Queria muito acompanhar a rodada do meio de semana. Eram bons jogos, me geraram alguma expectativa. Tudo bem que uma e outra aposta influenciaram minha vontade por ver futebol na TV da sala, comendo o lanche da tia Sônia, na esquina de casa, e tomando o restante de cerveja guardado na porta da geladeira.
Entrei mais tarde no serviço e optei por umas horas extras para ter mais facilidade para pagar uns boletos. A coisa não está fácil. Na volta para casa, recusei a carona de um colega chato, desses que não param de falar de trabalho, mesmo no bar ou no velório.
Liguei o rádio pelo celular. A abertura da jornada esportiva sempre me empolgou. O clima do pré-jogo, as escalações, a expectativa. Fico imaginando os repórteres à espera dos ônibus com os elencos. Uma pena que os jogadores colocam os fones de ouvido gigantes, fingindo ouvir músicas de mau gosto para não dar sua palavra às torcidas. O microfone da minha estação de preferência fica no vácuo e o atleta vai embora com ar blasé.

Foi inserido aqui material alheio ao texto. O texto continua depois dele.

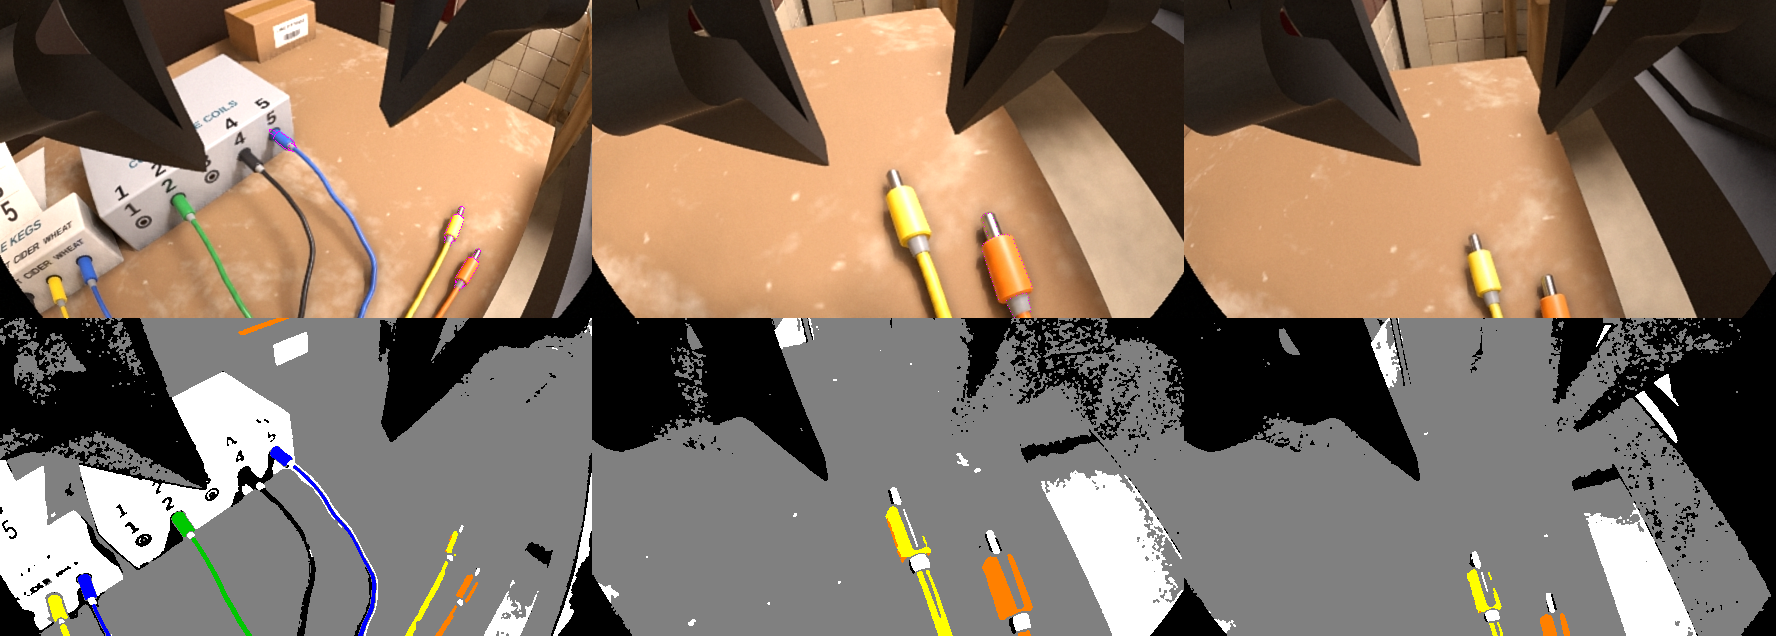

O som das torcidas no aquecimento, os repórteres trazendo estatísticas, a palavra dos técnicos sobre as estratégias. Tudo acontecendo enquanto eu esperava no ponto a chegada do ônibus meio vazio – sou um pessimista incurável. No meu horário de saída, a maioria das pessoas já voltou para casa.
Quando dei sinal com o braço direito, o juiz apitava o início da partida. O locutor falava em uma velocidade característica, o repórter relatava cada lance, o comentarista trazia análises detalhadas do que estava por acontecer. Uma voz grave, a do plantão, informava os resultados das outras partidas pelo Brasil. Eu me empolgava, não via a hora de sentar no meu sofá e ver todo aquele show.
A cada vinheta e propaganda dos anunciantes, sentia angústia. Em cada ponto parado para a descida de um trabalhador cansado, tinha mais pressa. Nos semáforos, torcia pela sorte de não estarem vermelhos.
Do ponto em que desci até minha casa, menos de cinco minutos a pé. Peguei meu lanche, como de costume. Liguei a TV, abri a geladeira. A partida parecia menos movimentada, a equipe de transmissão da TV tinha o mesmo clima do motorista do ônibus – acho que eles também só aguardavam o fim do expediente.
Barriga cheia, dei uma cochilada. Estava vestido com a roupa do serviço e minha cabeça se inclinava no sofá, como um avô pescando em frente à TV.
No intervalo, fui tomar banho. No banheiro, liguei o rádio outra vez. A empolgação voltou. Enrolado na toalha, desliguei a TV. Ouvi a rodada até o fim e só acionei o controle remoto na hora dos gols. Não queria o fim de uma ilusão ouvida. Não via algo tão bonito quanto gargantas distantes descreviam, em velocidade maior que a do ônibus, que a da telinha.